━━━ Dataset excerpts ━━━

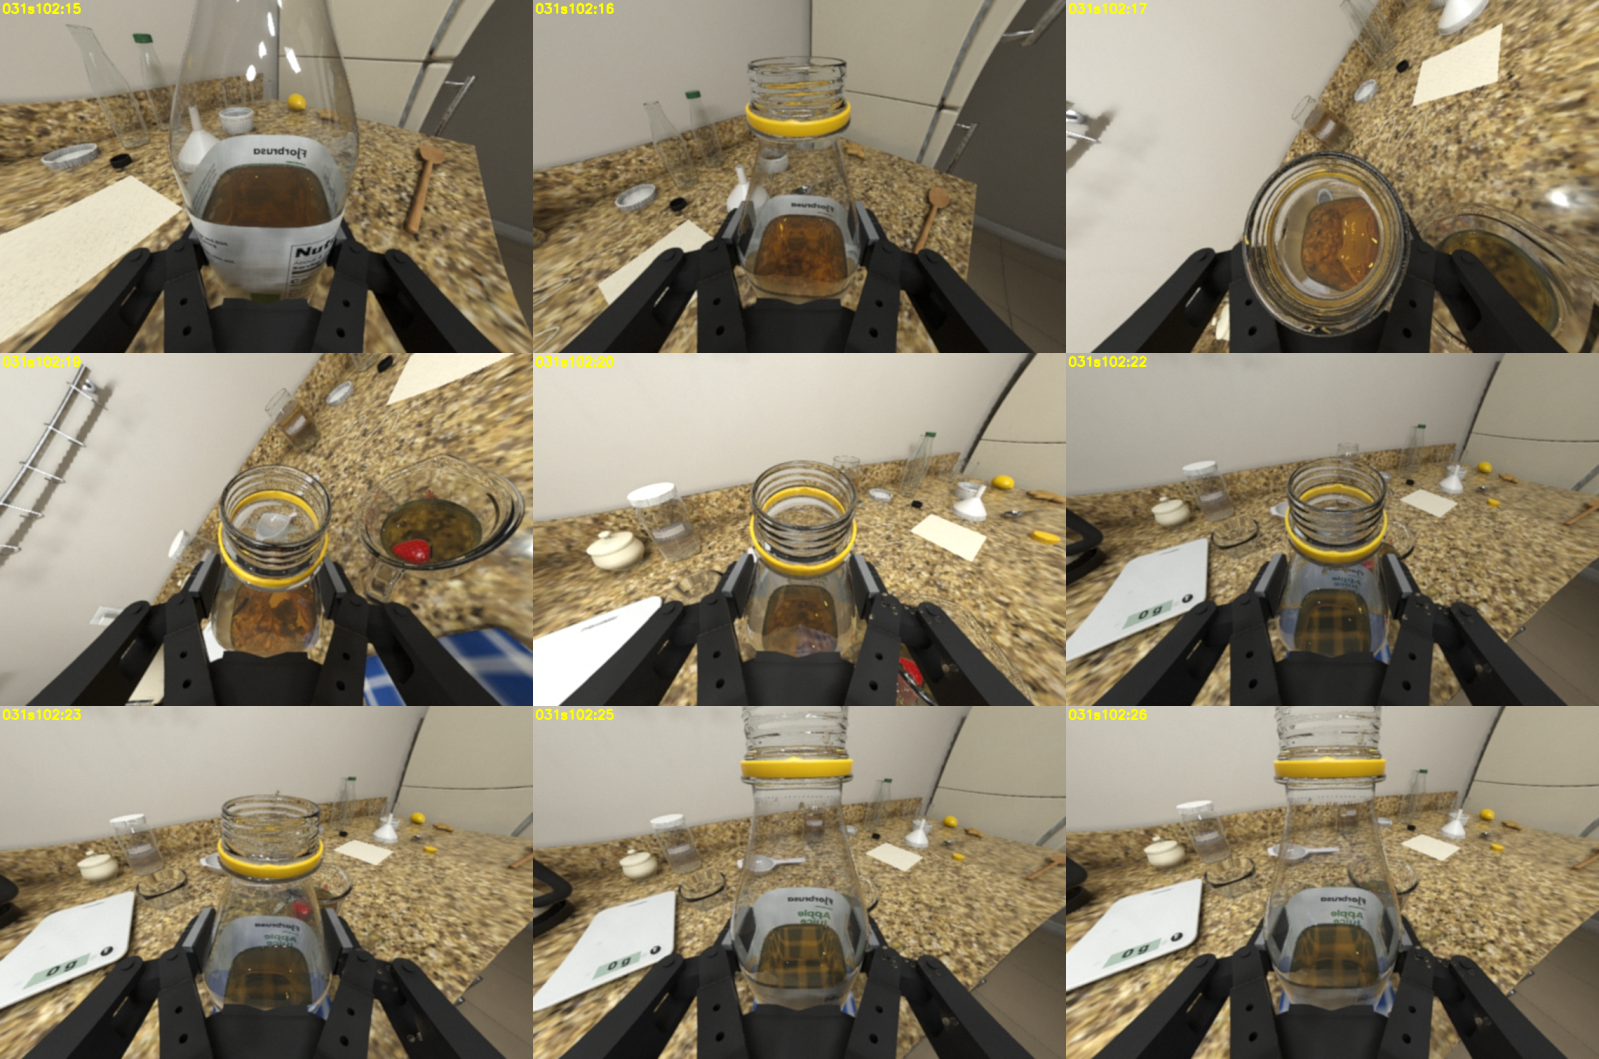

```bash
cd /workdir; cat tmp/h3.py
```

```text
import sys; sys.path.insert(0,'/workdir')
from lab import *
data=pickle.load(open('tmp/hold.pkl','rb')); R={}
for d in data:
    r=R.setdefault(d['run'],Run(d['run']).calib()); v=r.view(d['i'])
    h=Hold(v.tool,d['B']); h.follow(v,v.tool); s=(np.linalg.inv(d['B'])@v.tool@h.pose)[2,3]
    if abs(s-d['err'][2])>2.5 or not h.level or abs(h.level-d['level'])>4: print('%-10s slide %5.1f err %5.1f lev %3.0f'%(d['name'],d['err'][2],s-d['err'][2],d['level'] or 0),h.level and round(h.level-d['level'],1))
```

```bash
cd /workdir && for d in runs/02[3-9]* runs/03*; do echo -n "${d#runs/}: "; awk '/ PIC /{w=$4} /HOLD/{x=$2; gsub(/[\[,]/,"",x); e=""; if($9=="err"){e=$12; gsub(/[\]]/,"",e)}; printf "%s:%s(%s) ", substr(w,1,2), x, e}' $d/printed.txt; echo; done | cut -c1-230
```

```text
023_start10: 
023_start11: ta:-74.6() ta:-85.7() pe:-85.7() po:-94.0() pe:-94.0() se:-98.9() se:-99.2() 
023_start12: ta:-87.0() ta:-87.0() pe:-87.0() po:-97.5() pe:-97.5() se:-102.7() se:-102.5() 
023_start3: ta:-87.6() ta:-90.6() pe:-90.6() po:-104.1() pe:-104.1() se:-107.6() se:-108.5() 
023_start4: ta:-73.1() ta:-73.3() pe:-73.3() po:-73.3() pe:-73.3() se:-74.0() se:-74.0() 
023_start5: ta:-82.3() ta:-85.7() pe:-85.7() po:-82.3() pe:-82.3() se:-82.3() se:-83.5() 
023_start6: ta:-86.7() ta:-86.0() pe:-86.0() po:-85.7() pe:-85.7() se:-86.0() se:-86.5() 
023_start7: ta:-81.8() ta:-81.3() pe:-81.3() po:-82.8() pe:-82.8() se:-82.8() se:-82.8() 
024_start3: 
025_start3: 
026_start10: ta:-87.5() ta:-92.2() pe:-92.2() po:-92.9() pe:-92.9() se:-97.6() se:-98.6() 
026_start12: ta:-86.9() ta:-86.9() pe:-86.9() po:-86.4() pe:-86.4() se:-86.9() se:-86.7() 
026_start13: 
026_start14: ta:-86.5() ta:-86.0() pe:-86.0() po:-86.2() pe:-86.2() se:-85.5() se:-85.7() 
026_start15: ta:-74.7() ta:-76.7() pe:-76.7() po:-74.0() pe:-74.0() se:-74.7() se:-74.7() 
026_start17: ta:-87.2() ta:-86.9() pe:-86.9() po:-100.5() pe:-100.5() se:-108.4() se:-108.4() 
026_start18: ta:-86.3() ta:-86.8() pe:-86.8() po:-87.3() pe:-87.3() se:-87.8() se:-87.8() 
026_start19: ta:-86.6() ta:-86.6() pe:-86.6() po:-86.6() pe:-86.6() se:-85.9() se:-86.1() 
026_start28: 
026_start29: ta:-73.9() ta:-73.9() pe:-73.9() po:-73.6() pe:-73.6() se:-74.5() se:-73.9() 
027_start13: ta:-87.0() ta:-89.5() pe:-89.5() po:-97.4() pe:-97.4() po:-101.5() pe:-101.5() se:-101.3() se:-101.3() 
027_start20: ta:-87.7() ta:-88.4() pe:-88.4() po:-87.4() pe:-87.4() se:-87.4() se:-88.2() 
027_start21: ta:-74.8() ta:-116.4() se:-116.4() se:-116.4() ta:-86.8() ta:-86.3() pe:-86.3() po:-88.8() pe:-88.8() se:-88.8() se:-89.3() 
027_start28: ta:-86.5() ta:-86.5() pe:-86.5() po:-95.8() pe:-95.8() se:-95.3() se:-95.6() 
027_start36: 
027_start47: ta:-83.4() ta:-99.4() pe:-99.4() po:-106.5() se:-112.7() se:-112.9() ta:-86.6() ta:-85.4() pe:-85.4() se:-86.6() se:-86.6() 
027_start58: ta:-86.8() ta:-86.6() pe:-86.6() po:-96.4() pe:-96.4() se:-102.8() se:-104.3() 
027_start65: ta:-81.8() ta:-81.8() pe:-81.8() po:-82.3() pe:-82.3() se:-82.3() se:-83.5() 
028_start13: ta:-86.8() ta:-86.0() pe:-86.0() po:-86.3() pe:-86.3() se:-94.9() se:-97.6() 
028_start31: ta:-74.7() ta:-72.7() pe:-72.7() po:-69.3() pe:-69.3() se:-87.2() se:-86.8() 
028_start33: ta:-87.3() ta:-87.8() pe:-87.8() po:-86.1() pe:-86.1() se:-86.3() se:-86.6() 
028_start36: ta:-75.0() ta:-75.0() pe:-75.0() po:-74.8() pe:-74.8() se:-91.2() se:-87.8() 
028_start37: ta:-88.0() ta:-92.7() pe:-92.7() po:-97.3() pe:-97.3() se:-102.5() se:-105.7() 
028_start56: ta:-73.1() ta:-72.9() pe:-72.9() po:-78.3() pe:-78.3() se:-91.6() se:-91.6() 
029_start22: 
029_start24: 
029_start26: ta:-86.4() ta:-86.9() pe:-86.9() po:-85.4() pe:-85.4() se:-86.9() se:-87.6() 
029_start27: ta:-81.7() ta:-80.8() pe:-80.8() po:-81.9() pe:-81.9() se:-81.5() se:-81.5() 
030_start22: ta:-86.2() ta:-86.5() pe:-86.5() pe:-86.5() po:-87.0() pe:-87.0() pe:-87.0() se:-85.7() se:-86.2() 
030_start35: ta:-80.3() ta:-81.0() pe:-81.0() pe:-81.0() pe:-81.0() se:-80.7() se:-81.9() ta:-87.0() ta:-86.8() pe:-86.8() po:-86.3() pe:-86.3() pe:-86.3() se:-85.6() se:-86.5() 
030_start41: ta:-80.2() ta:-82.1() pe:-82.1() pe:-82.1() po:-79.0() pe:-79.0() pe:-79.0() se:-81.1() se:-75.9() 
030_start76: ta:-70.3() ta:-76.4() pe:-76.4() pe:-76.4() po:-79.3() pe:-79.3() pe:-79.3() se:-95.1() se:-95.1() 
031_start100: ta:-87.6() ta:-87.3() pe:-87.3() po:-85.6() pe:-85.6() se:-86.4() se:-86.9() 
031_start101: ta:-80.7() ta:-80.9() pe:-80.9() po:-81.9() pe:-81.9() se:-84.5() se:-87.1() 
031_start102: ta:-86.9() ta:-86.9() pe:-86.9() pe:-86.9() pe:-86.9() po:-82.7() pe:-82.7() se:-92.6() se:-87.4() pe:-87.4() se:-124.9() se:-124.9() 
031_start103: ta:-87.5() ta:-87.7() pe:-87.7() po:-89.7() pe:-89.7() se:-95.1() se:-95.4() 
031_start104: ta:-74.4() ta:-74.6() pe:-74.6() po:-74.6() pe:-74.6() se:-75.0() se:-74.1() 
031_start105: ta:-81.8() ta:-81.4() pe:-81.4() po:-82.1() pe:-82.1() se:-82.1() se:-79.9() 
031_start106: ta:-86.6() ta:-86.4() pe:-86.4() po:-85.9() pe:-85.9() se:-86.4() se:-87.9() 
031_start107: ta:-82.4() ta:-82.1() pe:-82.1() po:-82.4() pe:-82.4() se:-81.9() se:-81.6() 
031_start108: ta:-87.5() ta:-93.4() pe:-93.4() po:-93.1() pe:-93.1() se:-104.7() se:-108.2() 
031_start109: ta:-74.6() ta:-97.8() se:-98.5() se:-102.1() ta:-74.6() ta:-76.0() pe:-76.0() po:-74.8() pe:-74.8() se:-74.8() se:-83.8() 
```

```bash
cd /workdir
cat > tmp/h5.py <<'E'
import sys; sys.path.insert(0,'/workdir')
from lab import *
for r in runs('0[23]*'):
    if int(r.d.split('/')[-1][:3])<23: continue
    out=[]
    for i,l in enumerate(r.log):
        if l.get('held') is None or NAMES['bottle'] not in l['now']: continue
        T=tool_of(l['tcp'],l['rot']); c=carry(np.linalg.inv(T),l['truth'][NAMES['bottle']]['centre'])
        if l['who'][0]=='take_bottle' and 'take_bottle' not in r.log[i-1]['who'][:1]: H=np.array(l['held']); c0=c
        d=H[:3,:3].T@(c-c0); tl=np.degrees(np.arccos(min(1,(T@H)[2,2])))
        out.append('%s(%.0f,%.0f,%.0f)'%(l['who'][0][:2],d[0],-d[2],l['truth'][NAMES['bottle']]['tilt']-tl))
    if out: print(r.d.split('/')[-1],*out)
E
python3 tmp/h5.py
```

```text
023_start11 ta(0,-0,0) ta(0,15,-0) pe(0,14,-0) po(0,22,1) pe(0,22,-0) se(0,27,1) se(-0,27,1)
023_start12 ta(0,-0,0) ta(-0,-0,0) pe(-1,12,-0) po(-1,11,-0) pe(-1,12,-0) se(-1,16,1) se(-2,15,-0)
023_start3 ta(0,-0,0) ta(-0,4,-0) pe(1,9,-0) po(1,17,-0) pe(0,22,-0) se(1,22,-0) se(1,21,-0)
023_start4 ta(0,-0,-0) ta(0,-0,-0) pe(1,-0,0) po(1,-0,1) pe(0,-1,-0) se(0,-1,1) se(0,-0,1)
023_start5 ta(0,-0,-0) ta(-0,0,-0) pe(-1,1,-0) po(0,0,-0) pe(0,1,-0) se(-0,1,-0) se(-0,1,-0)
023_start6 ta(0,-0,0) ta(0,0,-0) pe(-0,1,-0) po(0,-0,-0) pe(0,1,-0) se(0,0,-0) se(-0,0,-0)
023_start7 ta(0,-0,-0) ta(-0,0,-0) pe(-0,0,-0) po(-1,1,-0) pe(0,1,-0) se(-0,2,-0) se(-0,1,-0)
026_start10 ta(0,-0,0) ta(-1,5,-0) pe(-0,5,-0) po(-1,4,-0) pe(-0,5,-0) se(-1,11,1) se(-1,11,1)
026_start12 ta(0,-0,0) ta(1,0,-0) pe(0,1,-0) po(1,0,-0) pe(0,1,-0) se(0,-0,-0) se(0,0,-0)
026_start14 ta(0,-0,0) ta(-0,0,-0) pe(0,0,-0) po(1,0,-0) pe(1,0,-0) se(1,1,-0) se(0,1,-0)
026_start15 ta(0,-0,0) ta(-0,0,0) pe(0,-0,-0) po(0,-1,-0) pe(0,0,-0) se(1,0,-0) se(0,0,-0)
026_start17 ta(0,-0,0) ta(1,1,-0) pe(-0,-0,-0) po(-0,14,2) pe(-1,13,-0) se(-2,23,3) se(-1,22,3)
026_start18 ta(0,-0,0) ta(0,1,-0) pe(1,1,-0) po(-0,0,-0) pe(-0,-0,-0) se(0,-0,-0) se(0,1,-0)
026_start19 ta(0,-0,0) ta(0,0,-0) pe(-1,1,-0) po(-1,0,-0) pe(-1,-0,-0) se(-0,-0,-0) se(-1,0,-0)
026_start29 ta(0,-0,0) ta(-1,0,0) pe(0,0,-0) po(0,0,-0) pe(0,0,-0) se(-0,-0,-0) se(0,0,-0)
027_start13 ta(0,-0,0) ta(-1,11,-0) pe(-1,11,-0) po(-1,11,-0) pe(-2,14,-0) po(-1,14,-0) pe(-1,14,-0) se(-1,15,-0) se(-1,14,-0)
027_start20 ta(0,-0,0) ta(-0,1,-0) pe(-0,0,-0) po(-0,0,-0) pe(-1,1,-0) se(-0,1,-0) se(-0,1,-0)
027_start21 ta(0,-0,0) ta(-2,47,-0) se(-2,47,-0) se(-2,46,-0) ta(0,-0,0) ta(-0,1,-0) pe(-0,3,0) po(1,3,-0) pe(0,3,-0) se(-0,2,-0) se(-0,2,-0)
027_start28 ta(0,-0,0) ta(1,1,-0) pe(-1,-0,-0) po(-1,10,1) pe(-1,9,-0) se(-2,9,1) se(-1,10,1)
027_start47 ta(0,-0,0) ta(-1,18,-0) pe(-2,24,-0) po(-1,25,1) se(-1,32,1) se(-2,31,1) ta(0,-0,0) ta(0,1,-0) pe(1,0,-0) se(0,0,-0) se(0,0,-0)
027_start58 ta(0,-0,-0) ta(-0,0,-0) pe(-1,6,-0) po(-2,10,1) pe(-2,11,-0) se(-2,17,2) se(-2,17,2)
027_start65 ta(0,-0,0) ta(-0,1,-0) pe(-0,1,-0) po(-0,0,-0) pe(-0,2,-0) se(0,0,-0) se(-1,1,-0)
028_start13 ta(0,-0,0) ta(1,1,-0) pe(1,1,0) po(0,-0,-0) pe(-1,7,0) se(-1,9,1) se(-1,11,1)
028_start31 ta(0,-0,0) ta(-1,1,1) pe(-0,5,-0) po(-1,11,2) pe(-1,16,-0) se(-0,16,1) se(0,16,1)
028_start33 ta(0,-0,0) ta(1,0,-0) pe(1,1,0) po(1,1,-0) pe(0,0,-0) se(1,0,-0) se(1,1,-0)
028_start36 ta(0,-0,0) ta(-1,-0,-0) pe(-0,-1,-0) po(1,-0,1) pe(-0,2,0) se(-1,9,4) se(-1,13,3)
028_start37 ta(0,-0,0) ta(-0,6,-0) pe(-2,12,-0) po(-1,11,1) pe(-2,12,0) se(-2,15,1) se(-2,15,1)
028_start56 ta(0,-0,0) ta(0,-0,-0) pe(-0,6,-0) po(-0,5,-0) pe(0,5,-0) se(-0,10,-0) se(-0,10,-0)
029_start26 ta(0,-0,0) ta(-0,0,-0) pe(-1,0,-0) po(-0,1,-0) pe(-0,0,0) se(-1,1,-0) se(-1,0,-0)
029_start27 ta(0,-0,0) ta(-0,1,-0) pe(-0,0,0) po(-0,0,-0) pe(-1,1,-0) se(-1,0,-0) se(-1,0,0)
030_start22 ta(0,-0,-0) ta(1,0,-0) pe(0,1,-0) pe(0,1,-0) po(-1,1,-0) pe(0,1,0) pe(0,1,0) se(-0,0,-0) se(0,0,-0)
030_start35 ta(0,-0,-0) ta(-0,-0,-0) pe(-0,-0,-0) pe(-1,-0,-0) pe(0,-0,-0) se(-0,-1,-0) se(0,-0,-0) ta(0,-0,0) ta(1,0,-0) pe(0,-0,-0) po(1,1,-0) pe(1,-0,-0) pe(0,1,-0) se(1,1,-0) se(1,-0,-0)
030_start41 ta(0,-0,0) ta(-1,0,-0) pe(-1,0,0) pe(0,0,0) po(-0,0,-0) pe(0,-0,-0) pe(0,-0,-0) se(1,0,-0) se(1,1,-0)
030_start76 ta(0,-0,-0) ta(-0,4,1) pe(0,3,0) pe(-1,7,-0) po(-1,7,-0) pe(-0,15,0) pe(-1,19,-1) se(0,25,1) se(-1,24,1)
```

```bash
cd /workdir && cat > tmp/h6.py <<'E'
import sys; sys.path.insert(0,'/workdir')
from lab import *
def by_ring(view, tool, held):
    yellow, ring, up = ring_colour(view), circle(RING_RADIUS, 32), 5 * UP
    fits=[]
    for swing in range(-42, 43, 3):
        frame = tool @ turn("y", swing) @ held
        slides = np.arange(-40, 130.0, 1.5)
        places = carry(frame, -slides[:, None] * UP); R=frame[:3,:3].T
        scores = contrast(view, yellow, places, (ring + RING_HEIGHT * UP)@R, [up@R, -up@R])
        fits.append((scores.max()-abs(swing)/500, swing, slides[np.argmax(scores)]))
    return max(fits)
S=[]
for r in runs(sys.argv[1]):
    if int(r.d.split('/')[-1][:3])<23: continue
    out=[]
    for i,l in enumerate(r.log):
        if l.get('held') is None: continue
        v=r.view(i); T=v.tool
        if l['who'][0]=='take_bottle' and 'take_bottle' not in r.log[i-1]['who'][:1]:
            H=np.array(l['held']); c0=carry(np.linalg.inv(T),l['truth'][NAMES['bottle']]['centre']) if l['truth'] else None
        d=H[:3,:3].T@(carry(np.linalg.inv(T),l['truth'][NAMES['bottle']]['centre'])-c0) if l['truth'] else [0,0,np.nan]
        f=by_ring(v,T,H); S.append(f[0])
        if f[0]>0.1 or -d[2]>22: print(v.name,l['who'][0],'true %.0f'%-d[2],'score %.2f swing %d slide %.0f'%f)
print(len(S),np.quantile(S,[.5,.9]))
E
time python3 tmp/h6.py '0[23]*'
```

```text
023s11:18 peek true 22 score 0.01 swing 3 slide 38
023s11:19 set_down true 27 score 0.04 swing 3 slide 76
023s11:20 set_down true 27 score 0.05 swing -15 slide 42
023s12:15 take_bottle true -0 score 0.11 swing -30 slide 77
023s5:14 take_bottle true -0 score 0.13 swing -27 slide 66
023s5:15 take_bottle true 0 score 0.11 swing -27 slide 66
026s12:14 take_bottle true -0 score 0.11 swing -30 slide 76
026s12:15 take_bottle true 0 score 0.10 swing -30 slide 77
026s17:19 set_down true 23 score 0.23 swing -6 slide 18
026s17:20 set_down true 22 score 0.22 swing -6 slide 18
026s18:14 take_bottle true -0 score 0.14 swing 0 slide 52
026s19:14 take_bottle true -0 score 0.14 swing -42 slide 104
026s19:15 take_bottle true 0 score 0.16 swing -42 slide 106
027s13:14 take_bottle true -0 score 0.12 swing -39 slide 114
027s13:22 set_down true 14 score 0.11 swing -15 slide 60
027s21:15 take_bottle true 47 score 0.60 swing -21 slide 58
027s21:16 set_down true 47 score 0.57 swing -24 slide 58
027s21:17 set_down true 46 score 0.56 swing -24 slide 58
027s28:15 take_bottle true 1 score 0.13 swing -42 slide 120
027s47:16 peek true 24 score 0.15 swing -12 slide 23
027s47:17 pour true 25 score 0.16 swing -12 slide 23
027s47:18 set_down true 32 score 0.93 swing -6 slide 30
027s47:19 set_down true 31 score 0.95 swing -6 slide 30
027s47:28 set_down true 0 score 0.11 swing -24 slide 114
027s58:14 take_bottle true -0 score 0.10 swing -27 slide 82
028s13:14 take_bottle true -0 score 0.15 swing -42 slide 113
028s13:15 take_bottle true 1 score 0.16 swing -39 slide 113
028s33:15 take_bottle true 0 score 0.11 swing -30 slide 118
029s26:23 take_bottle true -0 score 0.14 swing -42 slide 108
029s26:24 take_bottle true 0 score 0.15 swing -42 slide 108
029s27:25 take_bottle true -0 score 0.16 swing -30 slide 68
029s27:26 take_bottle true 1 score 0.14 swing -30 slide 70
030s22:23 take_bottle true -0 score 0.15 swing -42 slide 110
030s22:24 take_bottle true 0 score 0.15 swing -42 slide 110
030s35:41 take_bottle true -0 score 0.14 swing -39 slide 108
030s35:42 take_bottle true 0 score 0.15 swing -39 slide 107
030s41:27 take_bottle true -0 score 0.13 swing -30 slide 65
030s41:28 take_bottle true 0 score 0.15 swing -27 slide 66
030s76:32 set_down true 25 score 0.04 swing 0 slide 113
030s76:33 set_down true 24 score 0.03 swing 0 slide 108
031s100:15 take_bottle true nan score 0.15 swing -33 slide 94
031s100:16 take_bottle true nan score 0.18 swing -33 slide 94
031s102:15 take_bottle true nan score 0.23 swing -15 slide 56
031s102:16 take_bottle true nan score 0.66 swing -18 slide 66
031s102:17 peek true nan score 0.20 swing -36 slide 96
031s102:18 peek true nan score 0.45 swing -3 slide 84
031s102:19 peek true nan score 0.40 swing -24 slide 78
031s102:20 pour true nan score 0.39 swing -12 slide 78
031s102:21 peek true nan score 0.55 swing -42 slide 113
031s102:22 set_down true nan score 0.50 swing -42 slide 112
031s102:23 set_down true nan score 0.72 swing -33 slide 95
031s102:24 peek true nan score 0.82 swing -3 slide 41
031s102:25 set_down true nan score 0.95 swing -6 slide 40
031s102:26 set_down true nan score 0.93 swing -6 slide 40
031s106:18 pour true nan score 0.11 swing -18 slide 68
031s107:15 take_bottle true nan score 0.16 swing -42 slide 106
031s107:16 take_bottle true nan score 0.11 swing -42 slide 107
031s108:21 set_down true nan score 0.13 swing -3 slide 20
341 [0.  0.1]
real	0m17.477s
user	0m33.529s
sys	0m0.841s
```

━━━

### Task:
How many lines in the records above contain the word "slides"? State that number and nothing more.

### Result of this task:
3